Le Courrier, Jeudi 27 octobre 2016, Christiane Imsand

Trois Questions à Matthias Finger

La Poste a-t-elle raison de mettre le turbo pour transformer son réseau?
Bien sûr. Le déficit du réseau postal se creuse chaque année. Sa transformation est inéluctable. Je constate que La Poste a tardé à réagir en comparaison européenne. Elle s’est contentée jusqu’ici de transformer par ci par là un bureau de poste en agence postale. Ce n’était plus suffisant. Le processus est beaucoup plus avancé dans des pays comme l’Angleterre, l’Irlande ou l’Allemagne, où il n’y a pratiquement plus que des agences postales.

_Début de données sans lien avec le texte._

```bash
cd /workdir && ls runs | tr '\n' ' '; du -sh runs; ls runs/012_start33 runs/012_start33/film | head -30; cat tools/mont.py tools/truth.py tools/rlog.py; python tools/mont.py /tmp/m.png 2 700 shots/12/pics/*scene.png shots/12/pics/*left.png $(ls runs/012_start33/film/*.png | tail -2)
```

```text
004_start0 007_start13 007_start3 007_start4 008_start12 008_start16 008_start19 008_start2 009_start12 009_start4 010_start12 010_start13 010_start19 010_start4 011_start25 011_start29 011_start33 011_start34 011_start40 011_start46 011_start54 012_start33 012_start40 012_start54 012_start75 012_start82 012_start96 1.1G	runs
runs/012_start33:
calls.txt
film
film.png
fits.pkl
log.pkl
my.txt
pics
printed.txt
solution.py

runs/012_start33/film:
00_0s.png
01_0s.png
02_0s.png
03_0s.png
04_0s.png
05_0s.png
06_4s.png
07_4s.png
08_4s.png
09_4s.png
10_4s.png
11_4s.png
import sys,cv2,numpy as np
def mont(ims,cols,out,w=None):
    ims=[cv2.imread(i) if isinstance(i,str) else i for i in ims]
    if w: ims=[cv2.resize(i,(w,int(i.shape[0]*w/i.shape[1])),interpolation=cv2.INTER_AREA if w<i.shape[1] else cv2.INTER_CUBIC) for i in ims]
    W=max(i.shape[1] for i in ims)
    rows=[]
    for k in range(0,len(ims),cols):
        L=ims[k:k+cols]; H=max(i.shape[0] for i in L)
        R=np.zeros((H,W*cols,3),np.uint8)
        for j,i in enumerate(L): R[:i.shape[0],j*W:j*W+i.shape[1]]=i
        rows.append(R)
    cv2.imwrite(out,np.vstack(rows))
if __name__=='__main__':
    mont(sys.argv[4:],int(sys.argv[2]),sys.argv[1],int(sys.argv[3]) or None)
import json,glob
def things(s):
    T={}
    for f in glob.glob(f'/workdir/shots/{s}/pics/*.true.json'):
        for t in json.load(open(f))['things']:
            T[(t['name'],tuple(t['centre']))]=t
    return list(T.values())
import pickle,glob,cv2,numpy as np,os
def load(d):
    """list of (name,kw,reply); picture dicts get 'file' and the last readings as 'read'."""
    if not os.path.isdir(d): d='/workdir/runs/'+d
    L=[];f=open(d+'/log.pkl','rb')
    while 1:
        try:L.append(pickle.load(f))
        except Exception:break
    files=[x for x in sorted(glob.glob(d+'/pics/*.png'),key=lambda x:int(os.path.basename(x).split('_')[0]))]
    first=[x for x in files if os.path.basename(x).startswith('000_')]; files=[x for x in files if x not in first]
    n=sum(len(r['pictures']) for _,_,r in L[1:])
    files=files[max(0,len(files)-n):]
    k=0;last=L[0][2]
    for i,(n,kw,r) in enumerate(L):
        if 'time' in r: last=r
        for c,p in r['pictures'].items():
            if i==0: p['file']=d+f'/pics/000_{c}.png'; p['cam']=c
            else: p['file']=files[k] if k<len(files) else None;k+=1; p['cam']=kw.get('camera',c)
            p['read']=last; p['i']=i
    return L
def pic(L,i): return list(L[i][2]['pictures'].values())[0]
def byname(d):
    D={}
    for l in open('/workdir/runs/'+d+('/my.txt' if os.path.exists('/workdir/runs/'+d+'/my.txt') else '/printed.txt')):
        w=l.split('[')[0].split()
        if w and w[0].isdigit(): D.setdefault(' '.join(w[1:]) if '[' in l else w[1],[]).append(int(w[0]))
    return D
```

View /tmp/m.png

La population tient à ses bureaux de poste…
Oui, c’est un réflexe identitaire. Dans bien des villages, le bureau de poste est le dernier service public dans lequel les gens se reconnaissent. Mais le volume du courrier ne cesse de diminuer et le secteur des colis est soumis à une concurrence croissante. La Poste doit réduire ses coûts. Elle le fait en transformant son réseau, pas en le réduisant. Les agences postales ont l’avantage d’être ouvertes toute la journée tout en coûtant beaucoup moins cher.

Craignez-vous que les milieux politiques freinent le mouvement?
Je m’attends à des réactions, mais le monde politique doit aussi prendre ses responsabilités. Il ne peut pas d’un côté demander à La Poste de se comporter comme une entreprise innovante et rentable au point de ramener chaque année 200 millions de francs dans la caisse de la Confédération, et de l’autre côté chercher à préserver le service public dans la configuration du XIXe siècle. Je regrette d’ailleurs que Postfinance n’ait pas obtenu une licence bancaire complète. Cela aurait accru sa marge de manœuvre.